Hybrid dual-layer capacitors on the other hand are characterized by its more gentle charging behavior due to its higher series resistance and optimized construction. . Early on, the nominal voltage on the capacitor is reached. This allows a simpler operation for wake-up switching and low-power sensor applications. The control electronics can certainly be simplified as opposed to dual-layer capacitors. The relatively high initial voltage drop is a disadvantage.
Charging and backup block diagram using an LTC3355.
Provided above is a reference design of a buck converter utilizing Linear Technology’s LTC3355. The system above integrates an emergency current solution with a charge controller circuit and a backup converter, including the necessary current measurement sensors to evaluate the function as well as all protective functions. ENYCAP, dual-layer capacitors, classic capacitors, and batteries can also be used to operate this system to realize automatic switching.
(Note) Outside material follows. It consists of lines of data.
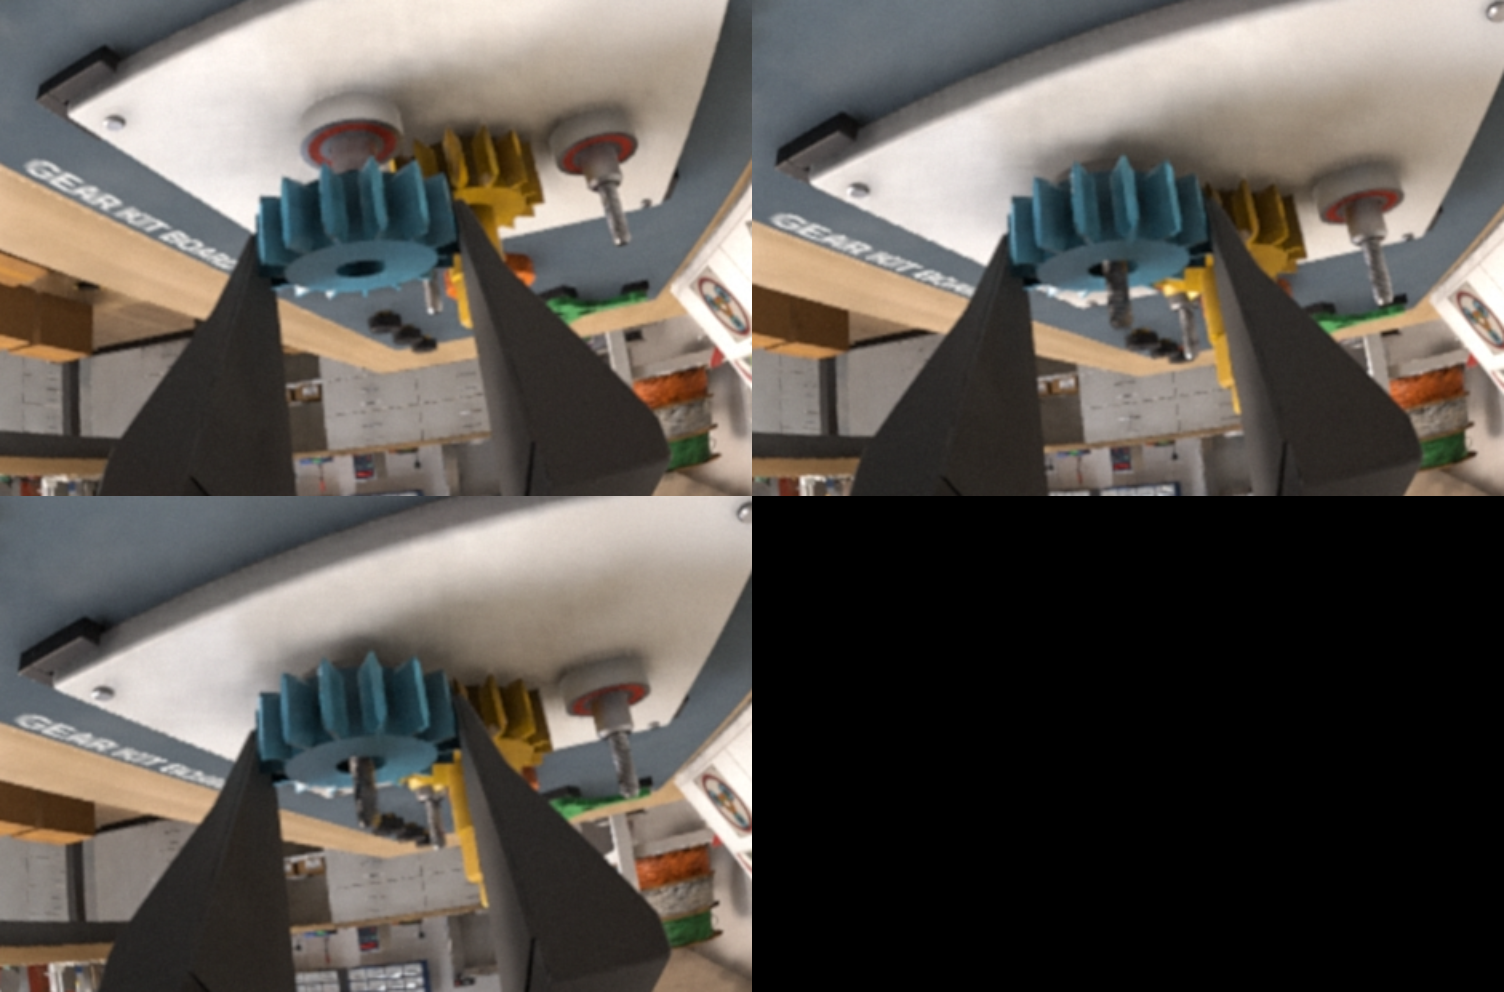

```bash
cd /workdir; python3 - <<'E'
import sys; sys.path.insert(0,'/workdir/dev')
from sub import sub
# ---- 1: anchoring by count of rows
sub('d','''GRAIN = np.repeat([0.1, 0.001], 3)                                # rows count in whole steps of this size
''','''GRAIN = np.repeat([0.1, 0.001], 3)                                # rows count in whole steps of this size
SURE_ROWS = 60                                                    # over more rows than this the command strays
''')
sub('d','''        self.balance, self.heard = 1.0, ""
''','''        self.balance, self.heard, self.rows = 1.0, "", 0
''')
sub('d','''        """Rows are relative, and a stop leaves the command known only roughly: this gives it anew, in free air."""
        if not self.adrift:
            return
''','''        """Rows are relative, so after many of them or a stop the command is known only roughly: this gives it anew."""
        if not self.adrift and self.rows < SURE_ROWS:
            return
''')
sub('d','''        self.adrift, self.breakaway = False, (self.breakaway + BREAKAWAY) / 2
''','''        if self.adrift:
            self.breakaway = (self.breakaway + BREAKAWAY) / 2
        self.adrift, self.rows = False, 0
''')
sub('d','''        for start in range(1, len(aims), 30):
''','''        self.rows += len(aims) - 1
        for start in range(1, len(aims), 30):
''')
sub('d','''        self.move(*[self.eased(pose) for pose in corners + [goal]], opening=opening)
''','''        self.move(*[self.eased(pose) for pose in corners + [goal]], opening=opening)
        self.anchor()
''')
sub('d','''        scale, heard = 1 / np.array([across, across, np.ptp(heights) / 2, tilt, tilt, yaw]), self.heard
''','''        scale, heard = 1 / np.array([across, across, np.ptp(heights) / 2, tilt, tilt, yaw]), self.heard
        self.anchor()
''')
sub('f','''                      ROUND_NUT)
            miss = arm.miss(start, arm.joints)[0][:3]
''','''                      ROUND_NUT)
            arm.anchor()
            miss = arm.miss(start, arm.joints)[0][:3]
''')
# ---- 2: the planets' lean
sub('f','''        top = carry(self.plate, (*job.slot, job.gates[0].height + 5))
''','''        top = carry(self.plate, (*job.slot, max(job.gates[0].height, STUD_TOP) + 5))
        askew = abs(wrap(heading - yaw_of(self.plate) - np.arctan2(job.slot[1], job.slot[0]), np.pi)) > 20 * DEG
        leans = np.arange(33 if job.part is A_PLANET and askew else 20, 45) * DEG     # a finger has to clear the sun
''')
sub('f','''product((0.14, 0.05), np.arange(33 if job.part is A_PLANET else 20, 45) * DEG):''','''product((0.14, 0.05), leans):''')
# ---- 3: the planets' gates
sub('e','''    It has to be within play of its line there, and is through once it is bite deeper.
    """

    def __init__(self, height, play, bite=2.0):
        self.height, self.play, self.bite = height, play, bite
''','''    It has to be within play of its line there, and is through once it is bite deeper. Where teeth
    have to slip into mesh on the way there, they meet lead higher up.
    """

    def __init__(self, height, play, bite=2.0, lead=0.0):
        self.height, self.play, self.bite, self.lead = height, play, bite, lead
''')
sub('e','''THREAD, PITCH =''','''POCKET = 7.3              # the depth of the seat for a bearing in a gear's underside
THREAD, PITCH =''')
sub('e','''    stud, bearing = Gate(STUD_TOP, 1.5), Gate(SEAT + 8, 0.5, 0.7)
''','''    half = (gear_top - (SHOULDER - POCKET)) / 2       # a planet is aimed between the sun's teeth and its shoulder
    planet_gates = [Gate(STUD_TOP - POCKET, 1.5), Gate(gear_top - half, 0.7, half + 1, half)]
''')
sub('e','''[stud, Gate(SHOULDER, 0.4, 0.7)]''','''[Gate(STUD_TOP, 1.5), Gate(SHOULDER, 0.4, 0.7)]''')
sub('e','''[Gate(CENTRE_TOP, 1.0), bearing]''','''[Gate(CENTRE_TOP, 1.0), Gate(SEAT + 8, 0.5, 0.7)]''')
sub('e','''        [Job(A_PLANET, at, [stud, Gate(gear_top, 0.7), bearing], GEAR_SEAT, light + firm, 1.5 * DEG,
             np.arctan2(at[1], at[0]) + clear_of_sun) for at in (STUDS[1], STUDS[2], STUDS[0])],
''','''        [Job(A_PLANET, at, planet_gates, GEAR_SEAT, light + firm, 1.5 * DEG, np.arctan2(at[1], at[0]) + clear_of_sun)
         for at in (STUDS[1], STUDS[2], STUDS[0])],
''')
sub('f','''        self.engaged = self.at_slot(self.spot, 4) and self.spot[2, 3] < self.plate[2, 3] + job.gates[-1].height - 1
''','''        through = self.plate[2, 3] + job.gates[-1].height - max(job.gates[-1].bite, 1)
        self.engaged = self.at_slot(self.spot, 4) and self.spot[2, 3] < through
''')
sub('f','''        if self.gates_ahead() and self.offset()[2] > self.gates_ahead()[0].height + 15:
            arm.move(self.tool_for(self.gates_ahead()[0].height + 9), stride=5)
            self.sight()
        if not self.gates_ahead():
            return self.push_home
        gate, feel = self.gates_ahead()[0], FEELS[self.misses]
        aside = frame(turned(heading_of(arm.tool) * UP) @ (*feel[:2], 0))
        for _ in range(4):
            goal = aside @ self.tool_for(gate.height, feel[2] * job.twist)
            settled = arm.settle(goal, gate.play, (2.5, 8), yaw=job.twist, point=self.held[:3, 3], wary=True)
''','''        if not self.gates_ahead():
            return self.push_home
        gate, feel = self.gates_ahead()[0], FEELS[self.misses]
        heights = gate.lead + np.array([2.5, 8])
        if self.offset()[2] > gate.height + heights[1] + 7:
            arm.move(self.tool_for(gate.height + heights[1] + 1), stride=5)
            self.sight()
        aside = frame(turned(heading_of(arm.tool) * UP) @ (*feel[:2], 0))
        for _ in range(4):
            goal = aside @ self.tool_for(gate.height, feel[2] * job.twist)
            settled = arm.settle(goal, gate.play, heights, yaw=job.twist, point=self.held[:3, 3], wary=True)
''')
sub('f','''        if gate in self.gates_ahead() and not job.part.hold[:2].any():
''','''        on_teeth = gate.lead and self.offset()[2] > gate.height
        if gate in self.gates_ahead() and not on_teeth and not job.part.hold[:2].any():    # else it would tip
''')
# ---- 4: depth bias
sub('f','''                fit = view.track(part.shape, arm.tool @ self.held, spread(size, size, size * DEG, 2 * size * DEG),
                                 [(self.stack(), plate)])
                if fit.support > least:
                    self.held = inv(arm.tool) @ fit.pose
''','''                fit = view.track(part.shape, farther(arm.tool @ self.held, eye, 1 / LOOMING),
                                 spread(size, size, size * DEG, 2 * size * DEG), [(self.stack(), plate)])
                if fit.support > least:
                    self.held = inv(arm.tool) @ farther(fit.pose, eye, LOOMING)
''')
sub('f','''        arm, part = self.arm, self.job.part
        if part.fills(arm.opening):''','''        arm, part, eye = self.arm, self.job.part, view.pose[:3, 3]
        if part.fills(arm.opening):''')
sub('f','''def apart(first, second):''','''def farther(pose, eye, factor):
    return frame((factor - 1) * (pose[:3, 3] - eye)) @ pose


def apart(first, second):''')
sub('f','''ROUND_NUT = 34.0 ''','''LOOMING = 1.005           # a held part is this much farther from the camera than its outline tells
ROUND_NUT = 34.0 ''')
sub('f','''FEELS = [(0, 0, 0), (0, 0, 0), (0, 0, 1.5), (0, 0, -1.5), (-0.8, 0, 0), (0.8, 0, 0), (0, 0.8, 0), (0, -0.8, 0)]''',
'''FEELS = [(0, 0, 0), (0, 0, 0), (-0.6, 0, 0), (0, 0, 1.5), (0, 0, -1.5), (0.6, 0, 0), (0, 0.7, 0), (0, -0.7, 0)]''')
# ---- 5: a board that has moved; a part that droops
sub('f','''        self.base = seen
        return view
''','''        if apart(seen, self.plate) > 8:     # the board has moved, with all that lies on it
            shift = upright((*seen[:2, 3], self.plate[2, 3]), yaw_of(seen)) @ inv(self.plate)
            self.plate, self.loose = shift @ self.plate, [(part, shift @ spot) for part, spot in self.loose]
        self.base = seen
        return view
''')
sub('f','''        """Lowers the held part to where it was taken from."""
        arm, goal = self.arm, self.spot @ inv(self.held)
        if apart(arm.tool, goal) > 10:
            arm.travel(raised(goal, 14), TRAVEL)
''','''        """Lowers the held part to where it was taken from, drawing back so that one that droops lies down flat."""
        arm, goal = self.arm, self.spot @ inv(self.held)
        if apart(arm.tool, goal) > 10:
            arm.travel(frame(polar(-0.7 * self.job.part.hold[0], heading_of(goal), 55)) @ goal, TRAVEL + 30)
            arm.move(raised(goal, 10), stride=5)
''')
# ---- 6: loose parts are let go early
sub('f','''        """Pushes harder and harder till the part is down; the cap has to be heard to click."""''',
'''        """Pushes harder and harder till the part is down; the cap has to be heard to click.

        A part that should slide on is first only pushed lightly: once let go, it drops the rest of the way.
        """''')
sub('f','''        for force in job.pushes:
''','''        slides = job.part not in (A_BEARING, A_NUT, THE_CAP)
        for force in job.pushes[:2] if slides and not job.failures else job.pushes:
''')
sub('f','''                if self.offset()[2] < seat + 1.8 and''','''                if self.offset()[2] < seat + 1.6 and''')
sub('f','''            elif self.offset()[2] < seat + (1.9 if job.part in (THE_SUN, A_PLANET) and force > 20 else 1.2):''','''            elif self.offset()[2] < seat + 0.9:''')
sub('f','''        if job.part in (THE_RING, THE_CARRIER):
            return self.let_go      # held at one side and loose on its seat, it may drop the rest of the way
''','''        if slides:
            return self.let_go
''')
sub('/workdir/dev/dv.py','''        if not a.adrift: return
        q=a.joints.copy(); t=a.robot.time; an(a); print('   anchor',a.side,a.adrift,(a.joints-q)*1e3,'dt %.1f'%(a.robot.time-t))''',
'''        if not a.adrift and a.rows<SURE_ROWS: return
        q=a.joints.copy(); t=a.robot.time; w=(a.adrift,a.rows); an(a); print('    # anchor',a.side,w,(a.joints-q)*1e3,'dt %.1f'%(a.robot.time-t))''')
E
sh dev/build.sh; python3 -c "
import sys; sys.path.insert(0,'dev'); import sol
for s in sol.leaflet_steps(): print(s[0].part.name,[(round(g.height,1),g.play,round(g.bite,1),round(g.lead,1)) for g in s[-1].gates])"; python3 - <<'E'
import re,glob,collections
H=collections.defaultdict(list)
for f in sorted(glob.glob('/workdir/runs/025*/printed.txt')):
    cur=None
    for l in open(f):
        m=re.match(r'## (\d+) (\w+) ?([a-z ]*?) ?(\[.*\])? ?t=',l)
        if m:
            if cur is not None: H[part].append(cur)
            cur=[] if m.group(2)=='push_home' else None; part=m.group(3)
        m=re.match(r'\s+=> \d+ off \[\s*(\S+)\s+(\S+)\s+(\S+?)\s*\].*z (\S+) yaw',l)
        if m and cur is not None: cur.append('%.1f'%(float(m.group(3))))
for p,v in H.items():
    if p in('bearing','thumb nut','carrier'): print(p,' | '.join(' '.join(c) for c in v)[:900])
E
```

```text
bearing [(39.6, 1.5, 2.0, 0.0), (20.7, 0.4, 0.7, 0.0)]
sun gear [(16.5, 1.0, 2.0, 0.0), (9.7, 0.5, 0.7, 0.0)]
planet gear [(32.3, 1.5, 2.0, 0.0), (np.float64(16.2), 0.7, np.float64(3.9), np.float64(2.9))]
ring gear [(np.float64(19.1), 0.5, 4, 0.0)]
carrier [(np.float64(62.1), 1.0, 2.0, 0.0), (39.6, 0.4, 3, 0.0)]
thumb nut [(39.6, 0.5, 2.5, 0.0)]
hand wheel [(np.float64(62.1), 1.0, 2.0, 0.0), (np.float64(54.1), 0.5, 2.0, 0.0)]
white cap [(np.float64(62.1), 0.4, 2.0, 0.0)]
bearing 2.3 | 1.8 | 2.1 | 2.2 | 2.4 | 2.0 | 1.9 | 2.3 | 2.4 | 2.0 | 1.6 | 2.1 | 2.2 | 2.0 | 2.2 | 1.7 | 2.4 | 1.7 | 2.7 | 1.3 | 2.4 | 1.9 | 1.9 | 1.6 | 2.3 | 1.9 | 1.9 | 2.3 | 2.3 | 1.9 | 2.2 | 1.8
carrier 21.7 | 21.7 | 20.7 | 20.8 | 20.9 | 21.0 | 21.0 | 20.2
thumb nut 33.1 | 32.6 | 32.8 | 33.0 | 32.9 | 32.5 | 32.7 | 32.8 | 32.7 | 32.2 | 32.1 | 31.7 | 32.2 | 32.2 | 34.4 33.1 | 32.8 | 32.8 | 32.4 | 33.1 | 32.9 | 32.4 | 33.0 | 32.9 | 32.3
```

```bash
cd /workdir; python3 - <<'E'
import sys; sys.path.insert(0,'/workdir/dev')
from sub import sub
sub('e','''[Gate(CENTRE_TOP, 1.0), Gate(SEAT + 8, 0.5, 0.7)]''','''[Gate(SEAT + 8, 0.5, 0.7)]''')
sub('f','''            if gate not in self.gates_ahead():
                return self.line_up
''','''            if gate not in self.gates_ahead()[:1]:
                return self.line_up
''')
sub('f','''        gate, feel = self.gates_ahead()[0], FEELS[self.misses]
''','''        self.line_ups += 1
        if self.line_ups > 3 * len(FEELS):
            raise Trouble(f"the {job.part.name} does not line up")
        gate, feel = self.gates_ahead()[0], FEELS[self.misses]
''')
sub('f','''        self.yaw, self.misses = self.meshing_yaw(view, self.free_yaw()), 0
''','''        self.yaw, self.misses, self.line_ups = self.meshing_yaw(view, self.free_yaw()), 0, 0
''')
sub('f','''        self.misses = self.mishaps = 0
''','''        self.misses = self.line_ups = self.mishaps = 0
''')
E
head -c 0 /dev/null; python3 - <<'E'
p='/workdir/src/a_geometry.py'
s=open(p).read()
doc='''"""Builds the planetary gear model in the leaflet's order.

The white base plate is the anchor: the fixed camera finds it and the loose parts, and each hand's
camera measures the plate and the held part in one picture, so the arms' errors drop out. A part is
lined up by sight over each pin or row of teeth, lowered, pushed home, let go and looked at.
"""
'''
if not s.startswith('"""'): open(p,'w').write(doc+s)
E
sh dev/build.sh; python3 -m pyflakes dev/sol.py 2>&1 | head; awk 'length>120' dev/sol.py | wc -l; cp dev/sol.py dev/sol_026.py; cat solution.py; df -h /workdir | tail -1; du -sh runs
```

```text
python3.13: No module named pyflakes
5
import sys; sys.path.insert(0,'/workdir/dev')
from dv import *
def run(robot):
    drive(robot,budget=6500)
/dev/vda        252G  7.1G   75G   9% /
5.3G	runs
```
The system shown is capable of transforming to the programmed supply voltage for the load and charges the backup energy storage device. Should an the supply voltage be interrupted, the integrated boost converter in the system maintains the output voltage on the load without any interruption until the secondary energy source is exhausted. Moreover, if the capacitor voltage of about 1 V is below minimum, a load switch on the output side turns off the load, thus avoiding complete discharging and constant linear operation of the connected regulators.
LTC3355 performs all functions needed within an intelligent power management system for a server or an IPC. It monitors voltages VIN, VOUT, and VCAP. It also keeps in check the the load performance status of the energy source (CPGOOD), the automatic switchover of the supply to the backup energy storage device (PFOB), and as well as the load regulation of the system.
Evaluation design kit (MAL219699001E3).
ENYCAP 196 HVC series capacitors are specified for normal storage conditions of –40° to +85°C. However, after one year of storage, the parts should be powered and charged. Self-discharge is low. The permanent charge voltage of a fully charged capacitor must be limited to ≤20 µA; otherwise, the product will age early. If higher current flows, it must be ensured that the ENYCAP 196 HVC is removed from the circuit. Complete self-discharge must also be avoided. Most of the energy can be removed from the single cell between 1 V and 1.4 V. Cell voltages under 1 V result in deep discharge. As a result, low discharge currents can already have negative influence on the product’s properties.
When selecting the other components, great care was made to ensure low dc-circuit loss, low temperature factor, and high efficiency inductances to make the available energy as fully usable as possible. Also, input protection circuitry with TVS diodes was implemented to avoid overvoltage events of the complete circuit.